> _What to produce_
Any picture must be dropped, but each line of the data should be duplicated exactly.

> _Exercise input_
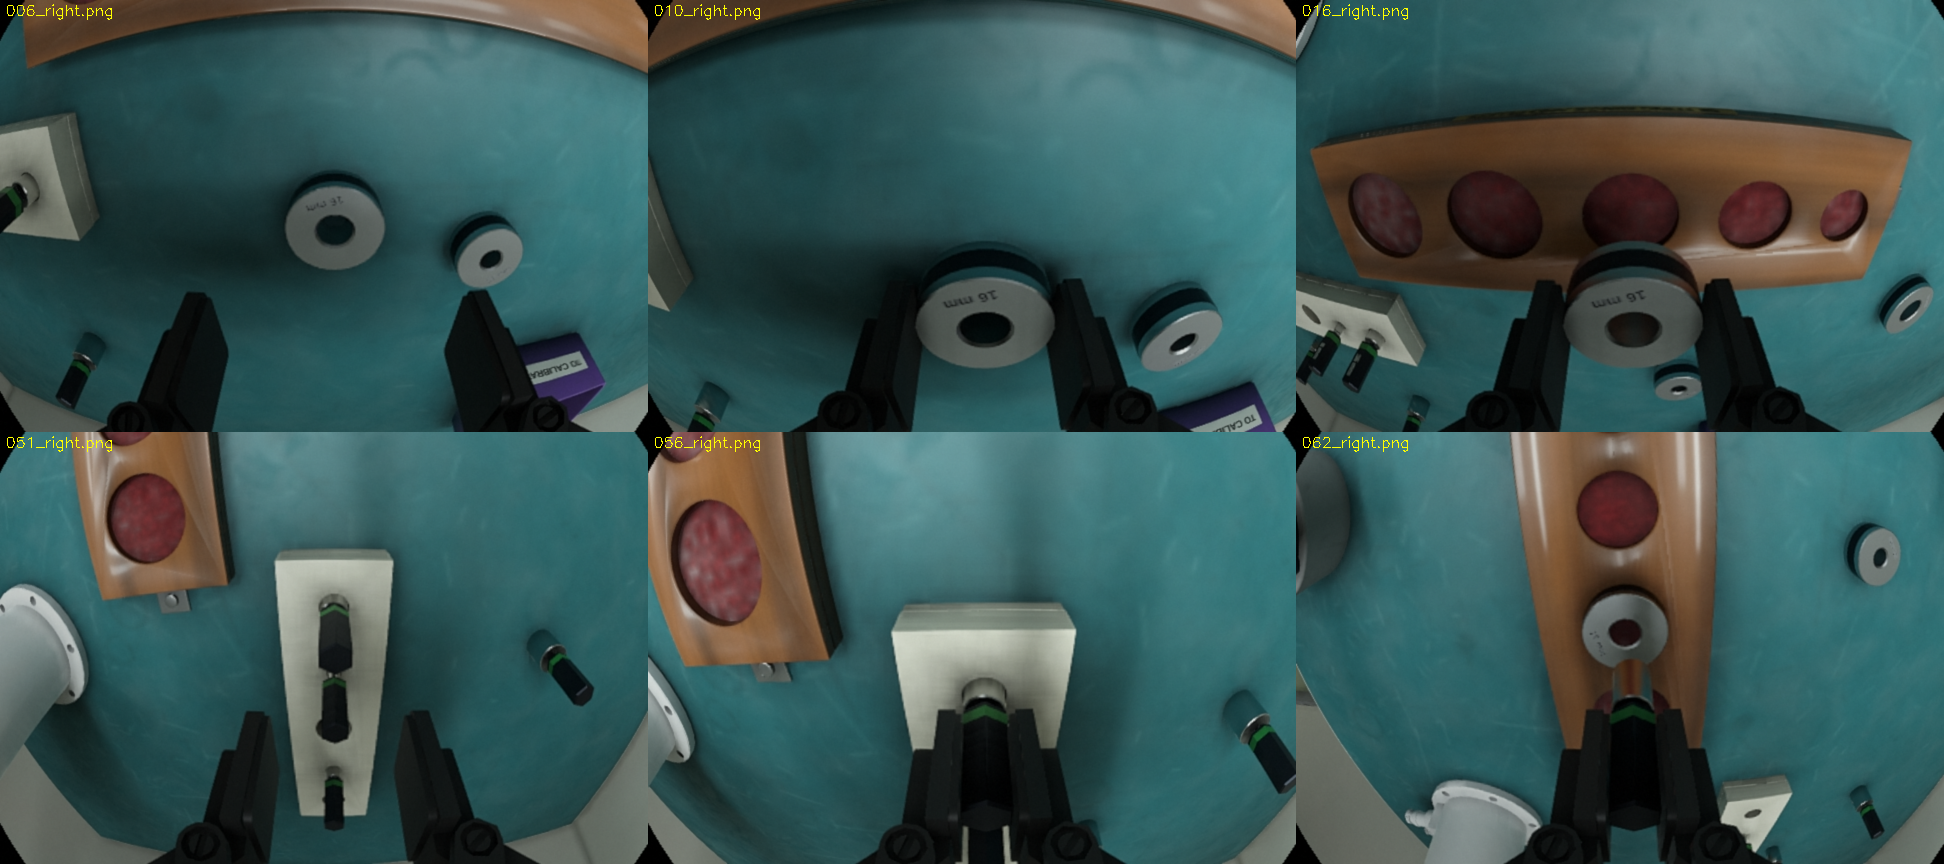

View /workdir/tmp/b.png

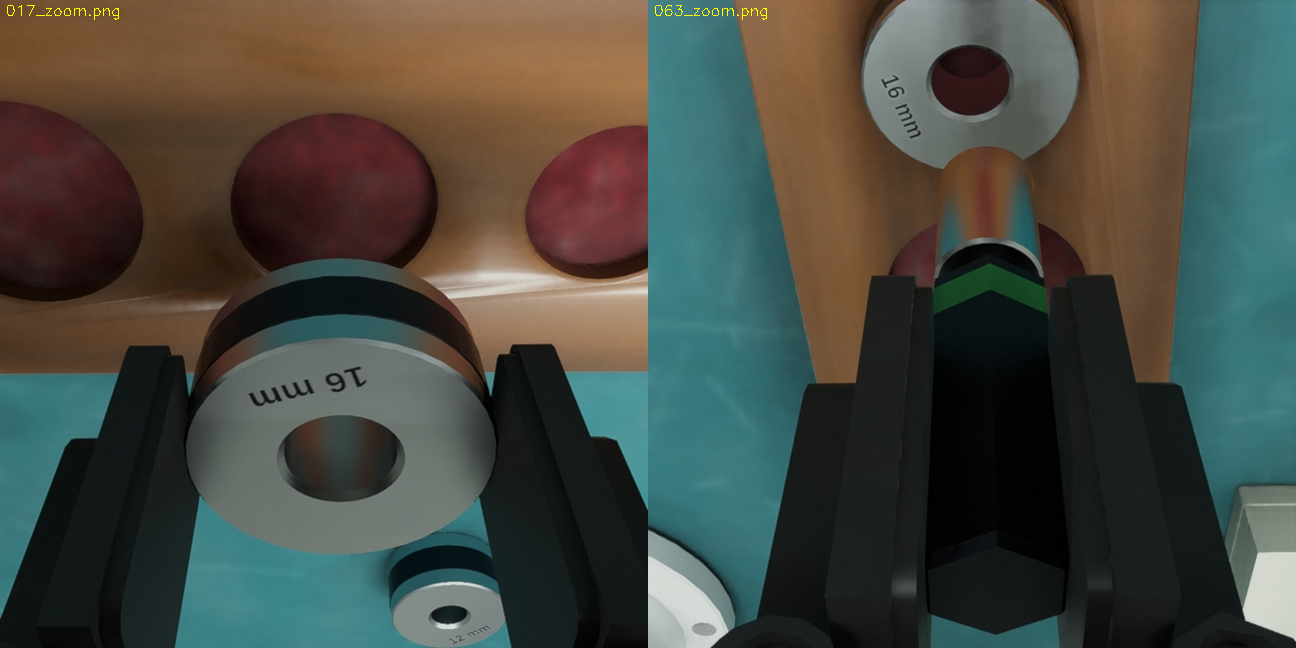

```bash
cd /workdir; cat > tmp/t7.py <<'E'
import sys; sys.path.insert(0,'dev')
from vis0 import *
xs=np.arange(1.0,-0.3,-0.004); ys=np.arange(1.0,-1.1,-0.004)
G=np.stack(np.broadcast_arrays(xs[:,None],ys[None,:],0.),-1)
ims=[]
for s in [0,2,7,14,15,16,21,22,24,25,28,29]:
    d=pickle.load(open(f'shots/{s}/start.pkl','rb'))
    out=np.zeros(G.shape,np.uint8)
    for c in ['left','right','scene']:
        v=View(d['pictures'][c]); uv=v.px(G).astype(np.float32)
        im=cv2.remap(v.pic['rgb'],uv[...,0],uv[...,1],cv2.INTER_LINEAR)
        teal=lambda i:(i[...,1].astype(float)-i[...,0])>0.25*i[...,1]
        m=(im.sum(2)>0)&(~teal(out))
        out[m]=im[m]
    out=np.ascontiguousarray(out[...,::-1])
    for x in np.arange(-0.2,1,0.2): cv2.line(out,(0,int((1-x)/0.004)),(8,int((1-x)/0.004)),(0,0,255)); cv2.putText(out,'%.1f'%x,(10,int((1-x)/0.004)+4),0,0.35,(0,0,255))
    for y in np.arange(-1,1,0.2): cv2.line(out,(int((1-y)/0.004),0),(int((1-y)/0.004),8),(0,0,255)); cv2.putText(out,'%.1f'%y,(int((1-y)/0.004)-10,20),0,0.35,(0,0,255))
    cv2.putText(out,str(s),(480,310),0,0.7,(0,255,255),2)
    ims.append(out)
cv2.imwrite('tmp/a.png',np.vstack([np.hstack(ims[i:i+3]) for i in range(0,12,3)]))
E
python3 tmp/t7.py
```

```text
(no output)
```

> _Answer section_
View /workdir/tmp/b.png


```bash
cd /workdir; cat > tmp/t7.py <<'E'
import sys; sys.path.insert(0,'dev')
from vis0 import *
xs=np.arange(1.0,-0.3,-0.004); ys=np.arange(1.0,-1.1,-0.004)
G=np.stack(np.broadcast_arrays(xs[:,None],ys[None,:],0.),-1)
ims=[]
for s in [0,2,7,14,15,16,21,22,24,25,28,29]:
    d=pickle.load(open(f'shots/{s}/start.pkl','rb'))
    out=np.zeros(G.shape,np.uint8)
    for c in ['left','right','scene']:
        v=View(d['pictures'][c]); uv=v.px(G).astype(np.float32)
        im=cv2.remap(v.pic['rgb'],uv[...,0],uv[...,1],cv2.INTER_LINEAR)
        teal=lambda i:(i[...,1].astype(float)-i[...,0])>0.25*i[...,1]
        m=(im.sum(2)>0)&(~teal(out))
        out[m]=im[m]
    out=np.ascontiguousarray(out[...,::-1])
    for x in np.arange(-0.2,1,0.2): cv2.line(out,(0,int((1-x)/0.004)),(8,int((1-x)/0.004)),(0,0,255)); cv2.putText(out,'%.1f'%x,(10,int((1-x)/0.004)+4),0,0.35,(0,0,255))
    for y in np.arange(-1,1,0.2): cv2.line(out,(int((1-y)/0.004),0),(int((1-y)/0.004),8),(0,0,255)); cv2.putText(out,'%.1f'%y,(int((1-y)/0.004)-10,20),0,0.35,(0,0,255))
    cv2.putText(out,str(s),(480,310),0,0.7,(0,255,255),2)
    ims.append(out)
cv2.imwrite('tmp/a.png',np.vstack([np.hstack(ims[i:i+3]) for i in range(0,12,3)]))
E
python3 tmp/t7.py
```

```text
(no output)
```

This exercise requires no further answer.